There are a few reasons for the new kernel module: The class that this was for is about writing linux device drivers , so a kernel module seemed like a better project than a user space program. I am also running an older kernel, so there was no good libusb support. Hopefully someone with similar limitations will find this useful.


Thanks for sharing that with us!

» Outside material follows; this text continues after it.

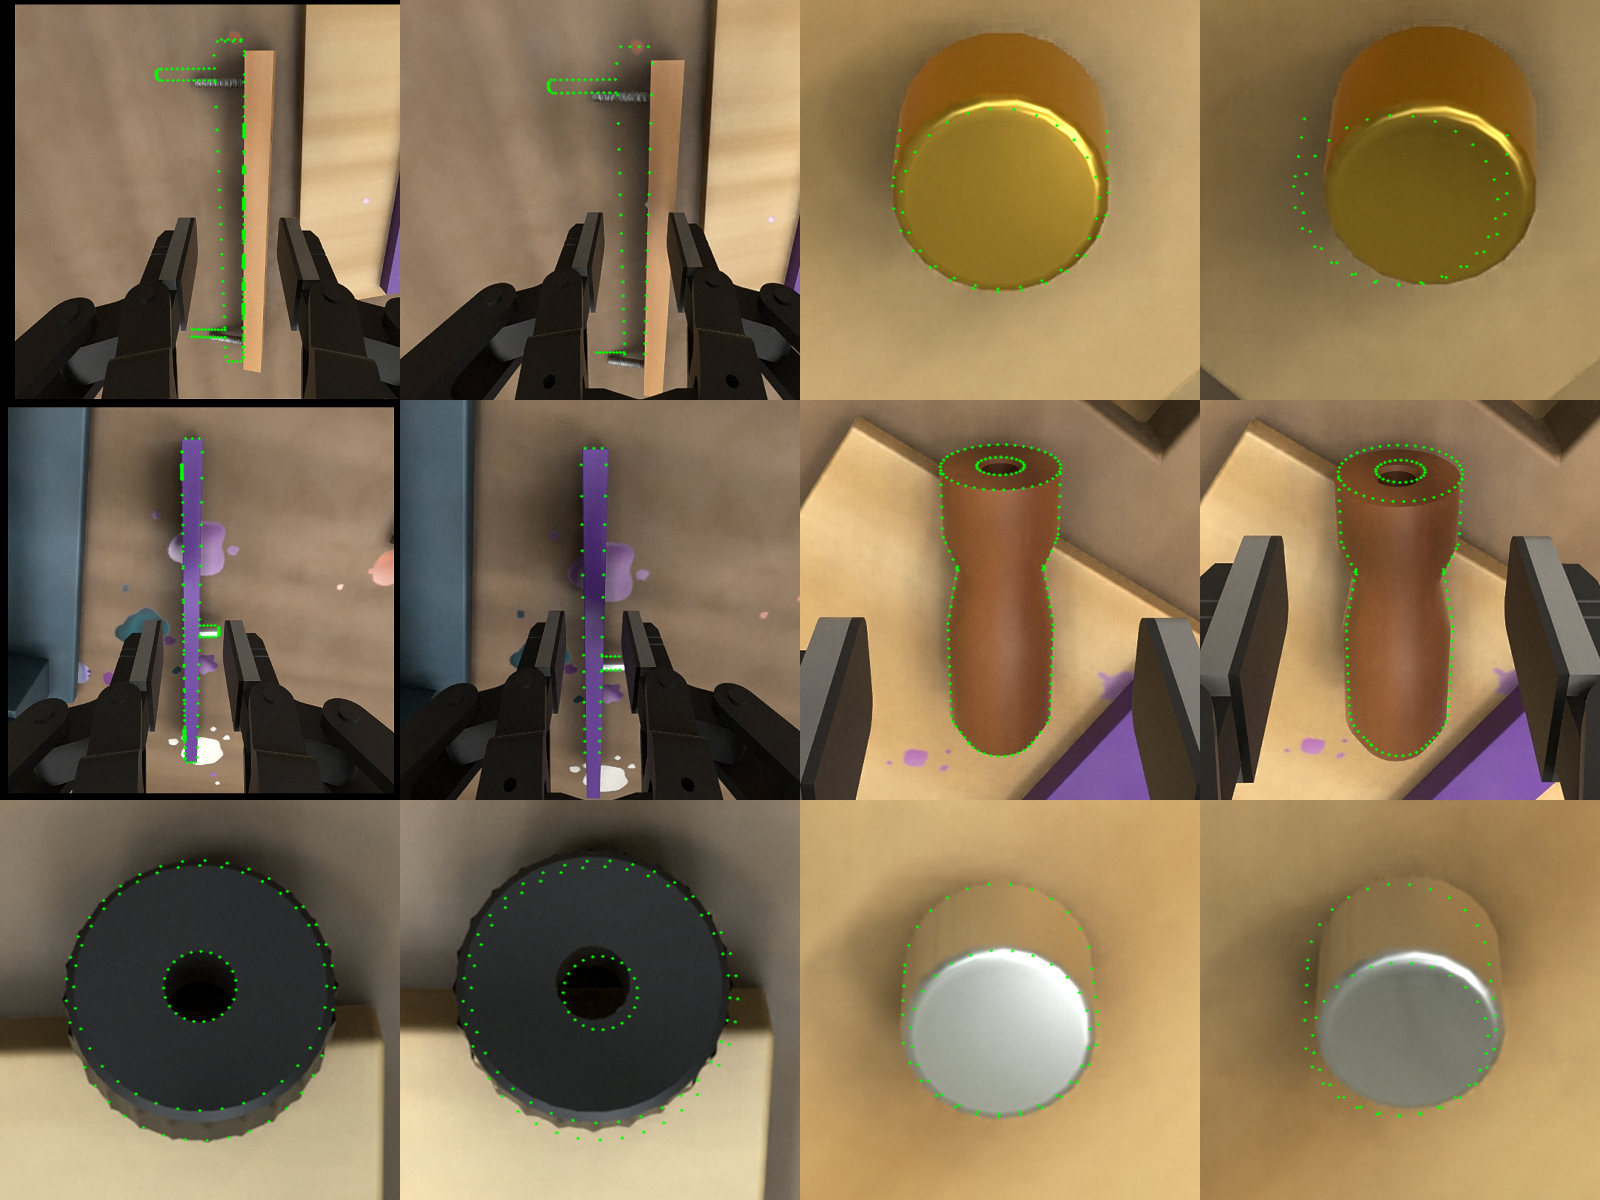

How would you compile and load it in to your kernel? Does it get more complicated because you have to use a cross compiler?


You do have to cross compile the kernel module. My makefile is shown below.

	obj-m := usbServo.o
	KERNELDIR := $(EC535)/gumstix/oe/linux-2.6.21/
	PWD := $(shell pwd)
	ARCH := arm
	GCC := gcc
	CROSS := $(EC535)/gumstix/oe/cross/bin/arm-linux-

	$(MAKE) -C $(KERNELDIR) M=$(PWD) ARCH=$(ARCH) clean


loading the module is done with “insmod usbServo.ko” where I named my module usbServo. Because it is a usb module you don’t have to create a node or anything like that because that work is taken care of by the usb system each time it detects a device that your module can handle. This actually makes it a little easier to work with than some kernel modules.
Cross compiling is a little bit of a pain, especially for kernel modules, and I am actually working on setting up that environment now. Because this was a class project my professor had the development environment set up for me which made things a lot easier.